When I studied at university recently in History we were expected to devise guided inquiry sequences for units of work throughout the curriculum. The model suggested was IGASAR, Initiate, Gather, Analyse, Synthesize, Apply, Reflect. I development a plan that went over a four week teaching period. It was alot of work but you realise how engaging it could be, how it can be tweaked and added to over time, and the information fluency skills as well as content students would learn using this method. This has to lead to better Grades. Brown discusses building either holistic and/or analytical rubrics which can assess the process and also content, or Striplings article that uses 3 types of assessment, Diagnostic, Formative (gradually teaching students to do for themselves) and Summative at different times throughout the process.
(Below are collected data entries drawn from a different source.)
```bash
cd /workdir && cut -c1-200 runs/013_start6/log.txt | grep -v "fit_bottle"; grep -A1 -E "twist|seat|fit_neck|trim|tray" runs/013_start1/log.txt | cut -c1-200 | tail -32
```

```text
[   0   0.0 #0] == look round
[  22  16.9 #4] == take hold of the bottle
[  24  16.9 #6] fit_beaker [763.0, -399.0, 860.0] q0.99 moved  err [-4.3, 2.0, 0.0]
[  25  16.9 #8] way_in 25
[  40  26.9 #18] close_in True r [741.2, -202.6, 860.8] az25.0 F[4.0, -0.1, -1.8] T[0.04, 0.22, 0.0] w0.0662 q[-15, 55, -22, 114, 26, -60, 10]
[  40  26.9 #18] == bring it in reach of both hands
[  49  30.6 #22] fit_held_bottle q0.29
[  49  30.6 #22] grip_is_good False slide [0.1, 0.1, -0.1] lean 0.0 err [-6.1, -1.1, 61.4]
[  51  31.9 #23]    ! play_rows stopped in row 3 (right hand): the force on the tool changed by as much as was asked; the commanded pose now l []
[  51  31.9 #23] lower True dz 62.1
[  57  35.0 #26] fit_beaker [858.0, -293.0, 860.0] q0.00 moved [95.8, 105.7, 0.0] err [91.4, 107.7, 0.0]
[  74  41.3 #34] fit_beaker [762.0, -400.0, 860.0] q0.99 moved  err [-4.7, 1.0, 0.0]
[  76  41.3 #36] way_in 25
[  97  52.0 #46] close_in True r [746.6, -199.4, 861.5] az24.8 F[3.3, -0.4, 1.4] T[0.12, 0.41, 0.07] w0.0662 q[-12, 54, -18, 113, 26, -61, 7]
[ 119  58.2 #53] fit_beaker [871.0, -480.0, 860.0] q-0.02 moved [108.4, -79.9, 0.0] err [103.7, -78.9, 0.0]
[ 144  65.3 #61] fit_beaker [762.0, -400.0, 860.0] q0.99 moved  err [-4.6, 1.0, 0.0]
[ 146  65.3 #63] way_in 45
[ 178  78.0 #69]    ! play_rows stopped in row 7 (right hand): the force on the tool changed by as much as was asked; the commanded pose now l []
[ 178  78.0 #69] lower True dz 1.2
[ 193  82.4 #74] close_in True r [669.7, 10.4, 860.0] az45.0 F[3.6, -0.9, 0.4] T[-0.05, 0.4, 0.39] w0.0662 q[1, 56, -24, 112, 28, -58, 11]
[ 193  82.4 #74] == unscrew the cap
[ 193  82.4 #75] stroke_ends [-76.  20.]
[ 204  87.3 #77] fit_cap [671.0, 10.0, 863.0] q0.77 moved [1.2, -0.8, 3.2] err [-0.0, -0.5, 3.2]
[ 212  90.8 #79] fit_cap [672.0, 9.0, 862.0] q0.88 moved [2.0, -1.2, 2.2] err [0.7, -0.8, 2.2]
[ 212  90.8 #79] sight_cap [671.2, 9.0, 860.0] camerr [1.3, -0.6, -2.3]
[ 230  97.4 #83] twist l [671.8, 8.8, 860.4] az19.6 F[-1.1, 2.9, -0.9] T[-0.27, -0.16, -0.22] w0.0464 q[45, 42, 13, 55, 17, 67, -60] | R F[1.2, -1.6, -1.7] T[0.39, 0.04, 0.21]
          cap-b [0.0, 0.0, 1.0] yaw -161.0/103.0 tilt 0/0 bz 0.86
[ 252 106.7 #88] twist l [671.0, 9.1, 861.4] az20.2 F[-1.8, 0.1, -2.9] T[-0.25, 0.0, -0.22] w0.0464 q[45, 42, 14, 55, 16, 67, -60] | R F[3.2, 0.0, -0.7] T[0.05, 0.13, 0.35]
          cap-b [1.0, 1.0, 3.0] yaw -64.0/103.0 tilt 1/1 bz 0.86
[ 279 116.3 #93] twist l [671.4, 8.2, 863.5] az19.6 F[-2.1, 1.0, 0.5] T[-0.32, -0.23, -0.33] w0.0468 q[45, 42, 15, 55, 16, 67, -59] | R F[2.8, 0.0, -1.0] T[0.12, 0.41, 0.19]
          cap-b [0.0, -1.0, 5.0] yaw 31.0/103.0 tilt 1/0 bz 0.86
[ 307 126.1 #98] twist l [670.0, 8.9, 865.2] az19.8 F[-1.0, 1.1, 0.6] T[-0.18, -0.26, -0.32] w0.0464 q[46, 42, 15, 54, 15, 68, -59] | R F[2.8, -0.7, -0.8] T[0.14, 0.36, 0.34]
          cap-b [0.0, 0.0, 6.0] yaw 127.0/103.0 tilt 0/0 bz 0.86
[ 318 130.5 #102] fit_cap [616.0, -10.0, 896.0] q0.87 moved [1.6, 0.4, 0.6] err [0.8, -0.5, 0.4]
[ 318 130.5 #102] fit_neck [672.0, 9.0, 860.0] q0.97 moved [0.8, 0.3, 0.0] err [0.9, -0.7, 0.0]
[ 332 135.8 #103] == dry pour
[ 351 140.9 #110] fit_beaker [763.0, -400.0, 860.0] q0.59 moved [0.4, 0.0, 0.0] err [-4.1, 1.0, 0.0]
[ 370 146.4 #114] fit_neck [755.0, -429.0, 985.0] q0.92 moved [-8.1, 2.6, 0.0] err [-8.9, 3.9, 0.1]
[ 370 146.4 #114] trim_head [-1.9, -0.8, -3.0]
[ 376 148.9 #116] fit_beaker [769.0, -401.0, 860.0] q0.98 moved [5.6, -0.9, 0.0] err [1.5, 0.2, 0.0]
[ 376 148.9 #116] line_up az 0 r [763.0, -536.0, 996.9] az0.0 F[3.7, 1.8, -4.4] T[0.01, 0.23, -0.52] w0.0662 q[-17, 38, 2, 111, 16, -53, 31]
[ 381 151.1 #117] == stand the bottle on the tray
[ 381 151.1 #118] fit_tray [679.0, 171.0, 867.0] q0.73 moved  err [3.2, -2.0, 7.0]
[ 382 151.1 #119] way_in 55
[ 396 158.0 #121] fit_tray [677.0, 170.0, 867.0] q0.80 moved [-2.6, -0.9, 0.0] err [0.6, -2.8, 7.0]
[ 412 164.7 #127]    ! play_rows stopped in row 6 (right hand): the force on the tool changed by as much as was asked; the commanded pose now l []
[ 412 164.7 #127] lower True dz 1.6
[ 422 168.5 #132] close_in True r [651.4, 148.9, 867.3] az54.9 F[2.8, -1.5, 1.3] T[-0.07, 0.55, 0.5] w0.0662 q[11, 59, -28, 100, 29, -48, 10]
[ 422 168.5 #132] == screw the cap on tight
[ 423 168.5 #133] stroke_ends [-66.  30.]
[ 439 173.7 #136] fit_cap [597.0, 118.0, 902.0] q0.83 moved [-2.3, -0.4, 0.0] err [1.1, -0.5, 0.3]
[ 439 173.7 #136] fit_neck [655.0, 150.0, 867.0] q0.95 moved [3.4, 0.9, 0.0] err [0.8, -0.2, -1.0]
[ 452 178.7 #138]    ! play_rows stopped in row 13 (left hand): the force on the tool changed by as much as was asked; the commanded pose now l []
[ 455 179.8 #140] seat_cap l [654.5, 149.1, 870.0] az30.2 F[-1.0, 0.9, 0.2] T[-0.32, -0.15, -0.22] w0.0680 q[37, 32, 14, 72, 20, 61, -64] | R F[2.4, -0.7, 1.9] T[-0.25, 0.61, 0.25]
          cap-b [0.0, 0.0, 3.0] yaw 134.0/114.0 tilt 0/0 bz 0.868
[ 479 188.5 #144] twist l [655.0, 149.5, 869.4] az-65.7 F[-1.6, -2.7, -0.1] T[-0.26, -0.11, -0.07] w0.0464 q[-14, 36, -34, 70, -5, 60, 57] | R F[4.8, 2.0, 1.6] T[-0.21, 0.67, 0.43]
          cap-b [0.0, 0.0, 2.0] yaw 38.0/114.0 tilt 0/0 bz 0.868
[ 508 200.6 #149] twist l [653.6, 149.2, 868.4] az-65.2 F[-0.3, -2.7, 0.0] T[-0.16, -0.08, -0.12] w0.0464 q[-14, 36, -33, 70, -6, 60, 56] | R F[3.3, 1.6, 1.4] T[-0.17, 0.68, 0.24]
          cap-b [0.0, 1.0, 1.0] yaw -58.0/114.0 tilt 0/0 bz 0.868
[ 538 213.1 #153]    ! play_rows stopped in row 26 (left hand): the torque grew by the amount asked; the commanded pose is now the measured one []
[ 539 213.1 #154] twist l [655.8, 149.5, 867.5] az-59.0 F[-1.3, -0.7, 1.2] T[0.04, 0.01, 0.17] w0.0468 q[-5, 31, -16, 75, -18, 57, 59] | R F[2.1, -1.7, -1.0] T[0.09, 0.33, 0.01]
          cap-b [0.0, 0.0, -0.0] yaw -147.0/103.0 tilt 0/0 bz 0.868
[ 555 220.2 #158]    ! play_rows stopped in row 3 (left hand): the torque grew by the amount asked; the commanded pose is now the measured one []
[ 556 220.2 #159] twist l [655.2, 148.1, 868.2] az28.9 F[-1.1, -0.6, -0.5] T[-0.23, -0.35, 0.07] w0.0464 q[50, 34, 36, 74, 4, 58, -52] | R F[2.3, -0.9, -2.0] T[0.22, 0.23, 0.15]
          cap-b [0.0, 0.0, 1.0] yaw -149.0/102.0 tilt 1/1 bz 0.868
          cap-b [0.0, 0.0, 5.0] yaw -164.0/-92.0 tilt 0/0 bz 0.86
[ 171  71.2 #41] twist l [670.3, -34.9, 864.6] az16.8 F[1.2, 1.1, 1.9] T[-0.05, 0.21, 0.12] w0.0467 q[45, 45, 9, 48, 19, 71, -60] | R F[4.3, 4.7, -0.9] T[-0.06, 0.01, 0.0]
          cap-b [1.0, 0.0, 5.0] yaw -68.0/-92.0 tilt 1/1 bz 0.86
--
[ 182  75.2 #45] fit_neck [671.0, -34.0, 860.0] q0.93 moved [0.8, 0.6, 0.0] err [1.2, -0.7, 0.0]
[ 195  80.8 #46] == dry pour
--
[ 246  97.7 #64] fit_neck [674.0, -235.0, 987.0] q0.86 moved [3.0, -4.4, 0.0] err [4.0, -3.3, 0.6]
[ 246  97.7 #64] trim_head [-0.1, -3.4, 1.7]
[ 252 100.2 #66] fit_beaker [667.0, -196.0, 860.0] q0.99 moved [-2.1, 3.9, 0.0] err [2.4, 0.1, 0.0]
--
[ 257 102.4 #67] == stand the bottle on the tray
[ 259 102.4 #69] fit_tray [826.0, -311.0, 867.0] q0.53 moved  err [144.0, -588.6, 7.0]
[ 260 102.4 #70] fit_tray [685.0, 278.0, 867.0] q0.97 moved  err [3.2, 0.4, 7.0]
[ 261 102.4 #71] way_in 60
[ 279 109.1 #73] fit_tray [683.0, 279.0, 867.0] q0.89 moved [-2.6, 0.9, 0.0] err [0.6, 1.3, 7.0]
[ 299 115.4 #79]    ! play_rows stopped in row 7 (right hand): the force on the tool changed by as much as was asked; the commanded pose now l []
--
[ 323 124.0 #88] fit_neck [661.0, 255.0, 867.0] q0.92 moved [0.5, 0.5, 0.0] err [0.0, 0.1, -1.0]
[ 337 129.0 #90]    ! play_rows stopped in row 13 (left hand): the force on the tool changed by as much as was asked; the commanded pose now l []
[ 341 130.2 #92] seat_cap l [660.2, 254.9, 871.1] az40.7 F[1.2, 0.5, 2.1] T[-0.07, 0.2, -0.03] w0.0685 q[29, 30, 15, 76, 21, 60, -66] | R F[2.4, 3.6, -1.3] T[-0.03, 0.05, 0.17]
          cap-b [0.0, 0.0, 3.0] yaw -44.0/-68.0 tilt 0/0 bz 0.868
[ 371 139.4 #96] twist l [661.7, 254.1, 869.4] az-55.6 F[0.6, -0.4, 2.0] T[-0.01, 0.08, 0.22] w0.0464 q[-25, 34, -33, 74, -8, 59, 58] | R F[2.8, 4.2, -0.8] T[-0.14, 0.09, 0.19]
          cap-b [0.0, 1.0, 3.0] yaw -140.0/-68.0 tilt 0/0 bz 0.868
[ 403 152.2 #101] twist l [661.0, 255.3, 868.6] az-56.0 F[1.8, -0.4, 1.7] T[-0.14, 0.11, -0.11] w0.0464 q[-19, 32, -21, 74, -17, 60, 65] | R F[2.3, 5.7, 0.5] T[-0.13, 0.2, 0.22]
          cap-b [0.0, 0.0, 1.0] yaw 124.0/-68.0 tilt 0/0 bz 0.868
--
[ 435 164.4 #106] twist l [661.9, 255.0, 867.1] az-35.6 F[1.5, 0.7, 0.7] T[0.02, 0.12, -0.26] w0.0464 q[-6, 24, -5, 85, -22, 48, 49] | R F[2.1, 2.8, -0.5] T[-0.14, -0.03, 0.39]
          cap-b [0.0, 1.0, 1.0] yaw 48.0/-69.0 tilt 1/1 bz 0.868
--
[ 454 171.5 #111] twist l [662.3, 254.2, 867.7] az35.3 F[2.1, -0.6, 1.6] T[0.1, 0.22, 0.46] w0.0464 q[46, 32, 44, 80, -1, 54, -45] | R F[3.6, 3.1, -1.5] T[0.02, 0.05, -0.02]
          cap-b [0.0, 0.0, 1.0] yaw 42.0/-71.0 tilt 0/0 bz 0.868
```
She also mentions that assessment of information fluency needs to be integrated into the assessment of content learned. Inquiry that is linked to outcomes and ‘students know how to’ will benefit students as they are more likely to remember something that they researched rather than notes taken,(or not) during a lesson where they are passive recipients of information.
As a community theatre facilitator one of the process theatre events we produced (Raven Youth Productions) was called “Eat The Mud” a performance about learning to think for yourself as opposed to being spoon fed. It was entirely produced by youth aged 13-26 with support from a small group of facilitators. The sense of pride and ownership the performers felt after the first public performance was amazing, they were so pleased that they could create something meaningful that was theatrical well produced and that they had something they could contribute to their community is so rewarding to be a part of.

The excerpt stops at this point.